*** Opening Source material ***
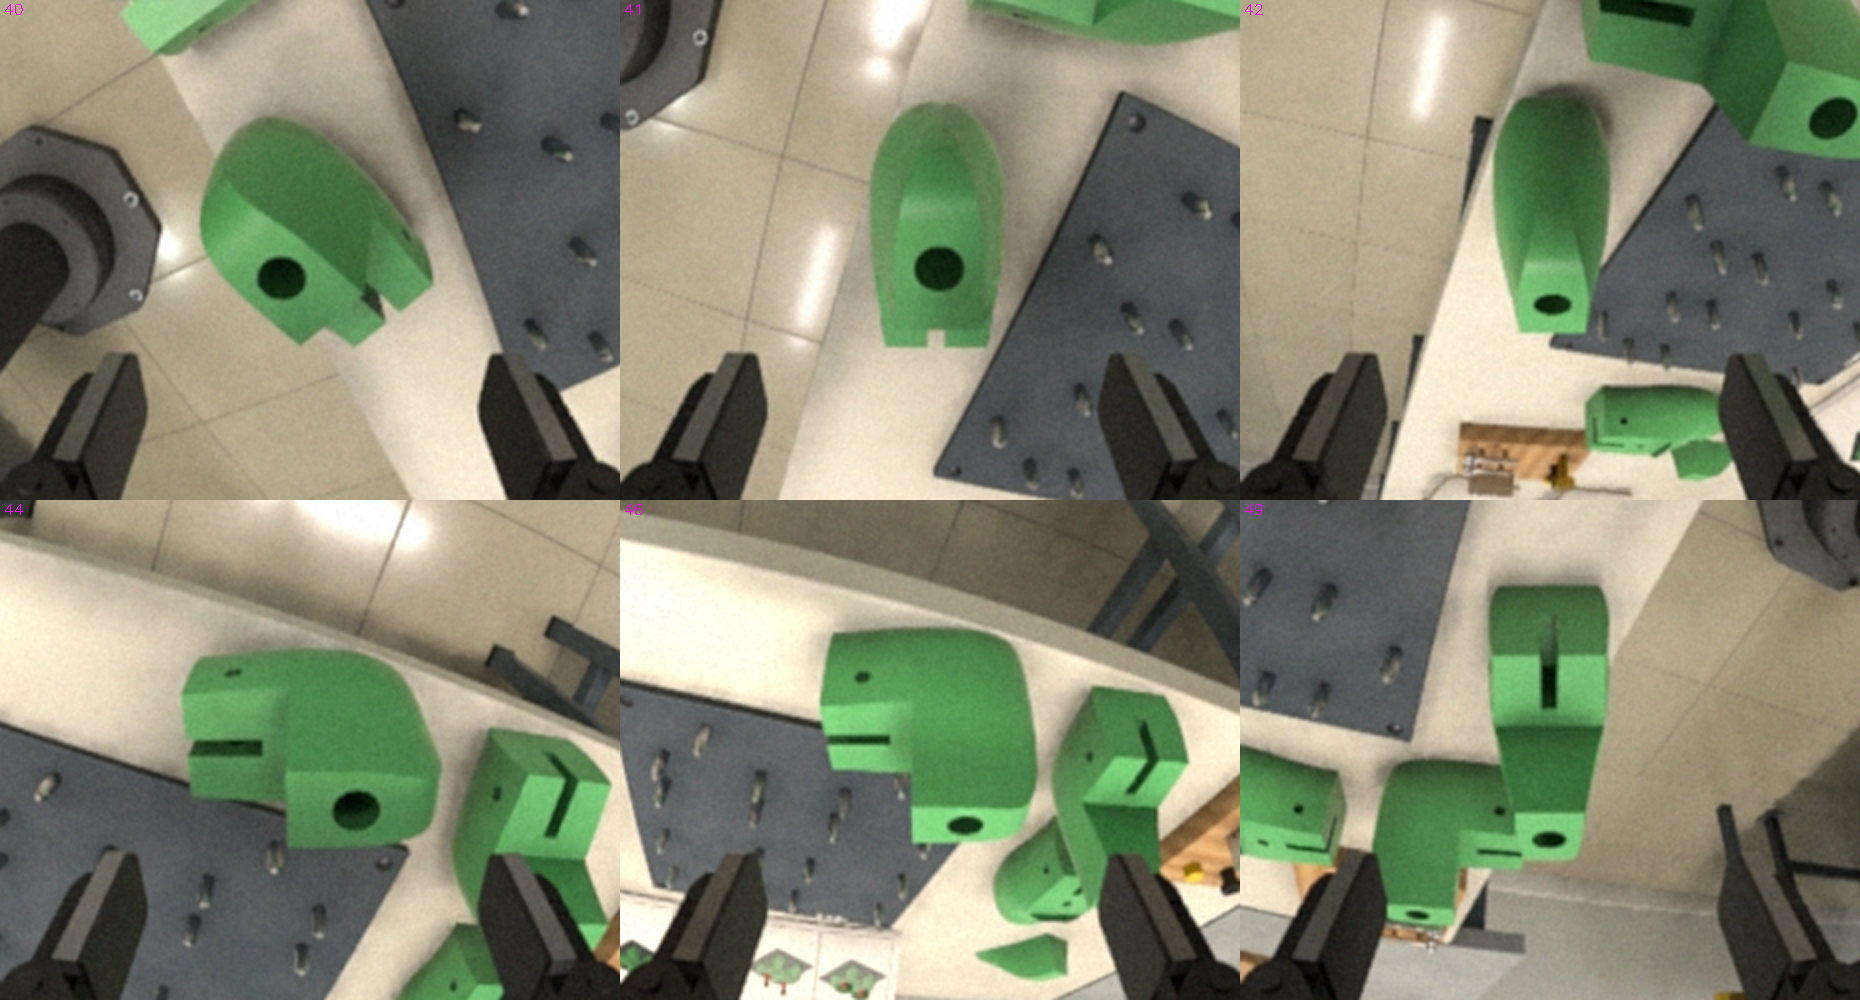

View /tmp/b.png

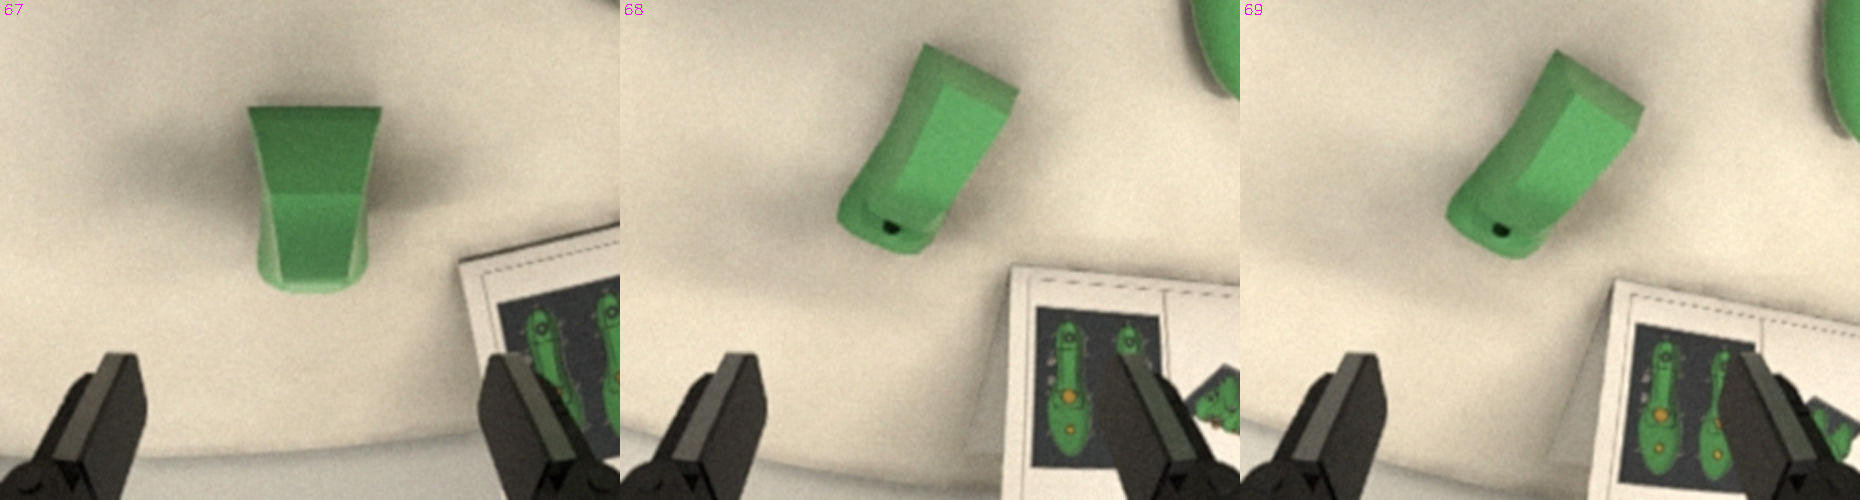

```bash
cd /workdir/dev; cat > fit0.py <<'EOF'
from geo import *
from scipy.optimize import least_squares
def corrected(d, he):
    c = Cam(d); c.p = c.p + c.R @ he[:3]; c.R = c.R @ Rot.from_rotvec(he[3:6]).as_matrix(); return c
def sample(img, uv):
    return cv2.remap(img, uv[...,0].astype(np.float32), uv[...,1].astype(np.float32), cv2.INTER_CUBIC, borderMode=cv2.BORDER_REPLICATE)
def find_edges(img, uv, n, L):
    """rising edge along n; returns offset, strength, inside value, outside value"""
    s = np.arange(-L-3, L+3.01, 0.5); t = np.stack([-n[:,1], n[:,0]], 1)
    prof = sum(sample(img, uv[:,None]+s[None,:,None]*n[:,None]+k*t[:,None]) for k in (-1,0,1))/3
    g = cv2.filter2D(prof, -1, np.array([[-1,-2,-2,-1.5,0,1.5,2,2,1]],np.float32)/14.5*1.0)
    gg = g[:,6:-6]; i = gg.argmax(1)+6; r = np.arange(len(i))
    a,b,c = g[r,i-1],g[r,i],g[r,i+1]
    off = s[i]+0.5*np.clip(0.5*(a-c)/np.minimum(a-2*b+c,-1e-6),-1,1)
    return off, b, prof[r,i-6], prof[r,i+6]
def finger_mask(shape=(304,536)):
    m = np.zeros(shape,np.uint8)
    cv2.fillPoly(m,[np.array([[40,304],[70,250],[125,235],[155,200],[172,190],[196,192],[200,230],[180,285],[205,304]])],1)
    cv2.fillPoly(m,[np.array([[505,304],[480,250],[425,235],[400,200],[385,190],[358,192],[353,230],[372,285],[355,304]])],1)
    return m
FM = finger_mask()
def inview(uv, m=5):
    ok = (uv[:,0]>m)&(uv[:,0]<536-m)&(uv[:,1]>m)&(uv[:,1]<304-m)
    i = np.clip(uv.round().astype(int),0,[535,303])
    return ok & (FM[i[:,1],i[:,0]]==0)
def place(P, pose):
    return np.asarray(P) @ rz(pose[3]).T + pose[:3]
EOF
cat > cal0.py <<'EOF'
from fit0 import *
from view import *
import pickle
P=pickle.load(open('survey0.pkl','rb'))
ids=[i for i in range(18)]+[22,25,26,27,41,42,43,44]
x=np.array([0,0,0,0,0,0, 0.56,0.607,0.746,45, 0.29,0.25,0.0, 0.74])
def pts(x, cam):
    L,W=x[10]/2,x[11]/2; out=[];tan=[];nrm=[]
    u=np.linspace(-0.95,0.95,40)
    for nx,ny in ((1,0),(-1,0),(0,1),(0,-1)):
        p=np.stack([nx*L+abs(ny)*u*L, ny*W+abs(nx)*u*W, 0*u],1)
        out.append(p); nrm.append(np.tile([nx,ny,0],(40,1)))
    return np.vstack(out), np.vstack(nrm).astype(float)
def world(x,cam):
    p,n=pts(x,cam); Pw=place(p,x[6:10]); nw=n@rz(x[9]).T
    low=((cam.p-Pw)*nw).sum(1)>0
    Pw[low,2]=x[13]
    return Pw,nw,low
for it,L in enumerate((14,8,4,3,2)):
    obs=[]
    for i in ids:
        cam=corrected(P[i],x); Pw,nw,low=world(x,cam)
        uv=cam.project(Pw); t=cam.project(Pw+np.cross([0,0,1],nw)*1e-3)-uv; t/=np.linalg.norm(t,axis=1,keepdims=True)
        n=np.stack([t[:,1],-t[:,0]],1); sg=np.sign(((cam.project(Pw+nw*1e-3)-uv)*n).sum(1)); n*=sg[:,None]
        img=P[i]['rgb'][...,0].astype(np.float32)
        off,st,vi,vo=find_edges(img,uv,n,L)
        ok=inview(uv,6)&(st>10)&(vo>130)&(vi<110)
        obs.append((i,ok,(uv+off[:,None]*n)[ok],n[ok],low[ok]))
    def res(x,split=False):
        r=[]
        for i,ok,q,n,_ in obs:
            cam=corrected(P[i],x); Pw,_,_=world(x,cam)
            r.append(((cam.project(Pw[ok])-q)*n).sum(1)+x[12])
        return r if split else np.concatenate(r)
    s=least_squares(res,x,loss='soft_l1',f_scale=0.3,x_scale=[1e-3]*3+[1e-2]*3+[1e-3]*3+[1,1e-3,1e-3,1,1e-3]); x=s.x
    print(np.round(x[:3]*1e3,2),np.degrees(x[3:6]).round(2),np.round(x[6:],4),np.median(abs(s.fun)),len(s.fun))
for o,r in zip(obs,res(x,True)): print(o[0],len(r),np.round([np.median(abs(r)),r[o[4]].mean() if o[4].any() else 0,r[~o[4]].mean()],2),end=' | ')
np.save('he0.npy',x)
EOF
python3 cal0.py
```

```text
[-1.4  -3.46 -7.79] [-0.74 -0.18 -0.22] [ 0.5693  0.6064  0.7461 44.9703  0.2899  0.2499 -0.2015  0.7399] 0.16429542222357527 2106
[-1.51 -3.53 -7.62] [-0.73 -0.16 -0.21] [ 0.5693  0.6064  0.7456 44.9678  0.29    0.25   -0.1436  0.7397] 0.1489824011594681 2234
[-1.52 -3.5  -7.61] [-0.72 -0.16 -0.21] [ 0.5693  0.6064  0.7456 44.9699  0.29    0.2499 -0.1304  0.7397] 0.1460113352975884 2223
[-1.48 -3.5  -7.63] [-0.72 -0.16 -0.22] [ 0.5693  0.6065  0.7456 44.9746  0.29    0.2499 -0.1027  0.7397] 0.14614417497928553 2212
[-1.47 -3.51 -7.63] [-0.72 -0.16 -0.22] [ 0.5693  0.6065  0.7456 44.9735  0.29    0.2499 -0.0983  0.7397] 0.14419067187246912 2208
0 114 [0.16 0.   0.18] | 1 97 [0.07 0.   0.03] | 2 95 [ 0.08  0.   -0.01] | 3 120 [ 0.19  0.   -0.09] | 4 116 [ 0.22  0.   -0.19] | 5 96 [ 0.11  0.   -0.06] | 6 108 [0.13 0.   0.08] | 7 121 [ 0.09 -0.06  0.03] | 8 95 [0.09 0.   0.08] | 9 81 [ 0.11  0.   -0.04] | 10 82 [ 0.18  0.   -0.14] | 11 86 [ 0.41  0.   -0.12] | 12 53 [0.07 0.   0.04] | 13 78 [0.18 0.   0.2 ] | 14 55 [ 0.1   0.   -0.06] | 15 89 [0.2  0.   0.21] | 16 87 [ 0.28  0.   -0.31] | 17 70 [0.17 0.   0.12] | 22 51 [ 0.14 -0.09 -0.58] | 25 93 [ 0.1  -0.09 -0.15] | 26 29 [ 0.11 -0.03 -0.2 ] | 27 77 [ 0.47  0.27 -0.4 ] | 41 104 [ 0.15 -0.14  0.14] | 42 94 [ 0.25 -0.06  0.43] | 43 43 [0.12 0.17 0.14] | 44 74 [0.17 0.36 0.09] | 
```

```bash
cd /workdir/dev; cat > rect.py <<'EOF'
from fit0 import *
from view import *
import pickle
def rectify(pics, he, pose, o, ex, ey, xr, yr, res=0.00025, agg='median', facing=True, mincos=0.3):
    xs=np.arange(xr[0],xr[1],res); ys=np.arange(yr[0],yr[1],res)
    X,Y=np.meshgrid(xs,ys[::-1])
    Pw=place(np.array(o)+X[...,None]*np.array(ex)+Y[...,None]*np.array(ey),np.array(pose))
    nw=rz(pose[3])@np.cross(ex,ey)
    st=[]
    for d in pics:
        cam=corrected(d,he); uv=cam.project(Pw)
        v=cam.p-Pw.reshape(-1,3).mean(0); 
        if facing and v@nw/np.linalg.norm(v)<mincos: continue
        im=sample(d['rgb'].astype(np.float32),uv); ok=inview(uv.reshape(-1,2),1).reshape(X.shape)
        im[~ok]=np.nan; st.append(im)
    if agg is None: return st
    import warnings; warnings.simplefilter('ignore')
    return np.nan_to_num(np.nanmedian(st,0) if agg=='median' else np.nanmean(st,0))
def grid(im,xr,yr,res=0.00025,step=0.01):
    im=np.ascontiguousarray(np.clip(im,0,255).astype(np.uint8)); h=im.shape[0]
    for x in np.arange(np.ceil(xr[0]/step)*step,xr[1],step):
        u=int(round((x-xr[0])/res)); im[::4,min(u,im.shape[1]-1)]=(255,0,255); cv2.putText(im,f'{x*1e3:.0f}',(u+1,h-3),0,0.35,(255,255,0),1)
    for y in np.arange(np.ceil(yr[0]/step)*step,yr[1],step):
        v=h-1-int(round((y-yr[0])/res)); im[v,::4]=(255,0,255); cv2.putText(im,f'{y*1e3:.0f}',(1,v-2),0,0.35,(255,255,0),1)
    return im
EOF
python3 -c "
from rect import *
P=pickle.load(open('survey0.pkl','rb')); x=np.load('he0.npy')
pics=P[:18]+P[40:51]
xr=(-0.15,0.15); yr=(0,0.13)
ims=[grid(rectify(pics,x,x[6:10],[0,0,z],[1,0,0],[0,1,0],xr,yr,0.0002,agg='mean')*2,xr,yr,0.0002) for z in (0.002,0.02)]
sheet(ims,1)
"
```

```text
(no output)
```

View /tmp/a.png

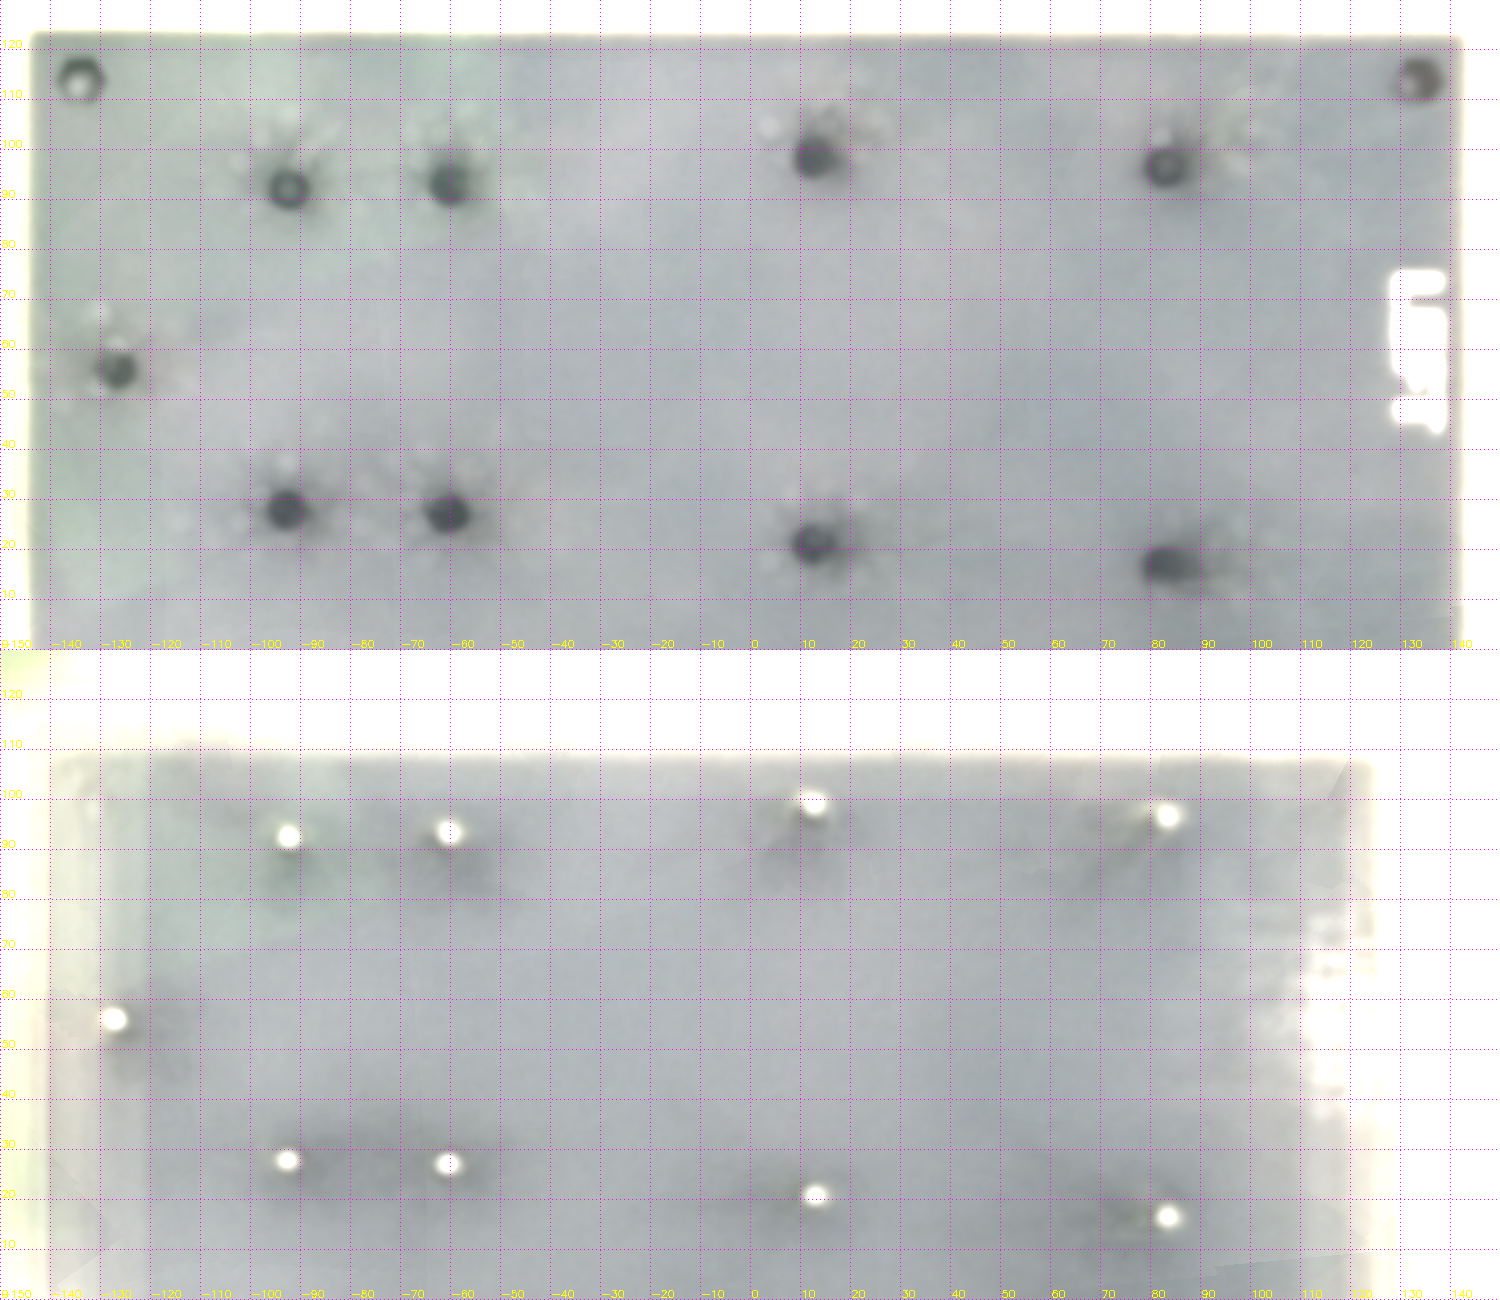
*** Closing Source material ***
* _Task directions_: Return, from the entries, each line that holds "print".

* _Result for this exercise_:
    print(np.round(x[:3]*1e3,2),np.degrees(x[3:6]).round(2),np.round(x[6:],4),np.median(abs(s.fun)),len(s.fun))
for o,r in zip(obs,res(x,True)): print(o[0],len(r),np.round([np.median(abs(r)),r[o[4]].mean() if o[4].any() else 0,r[~o[4]].mean()],2),end=' | ')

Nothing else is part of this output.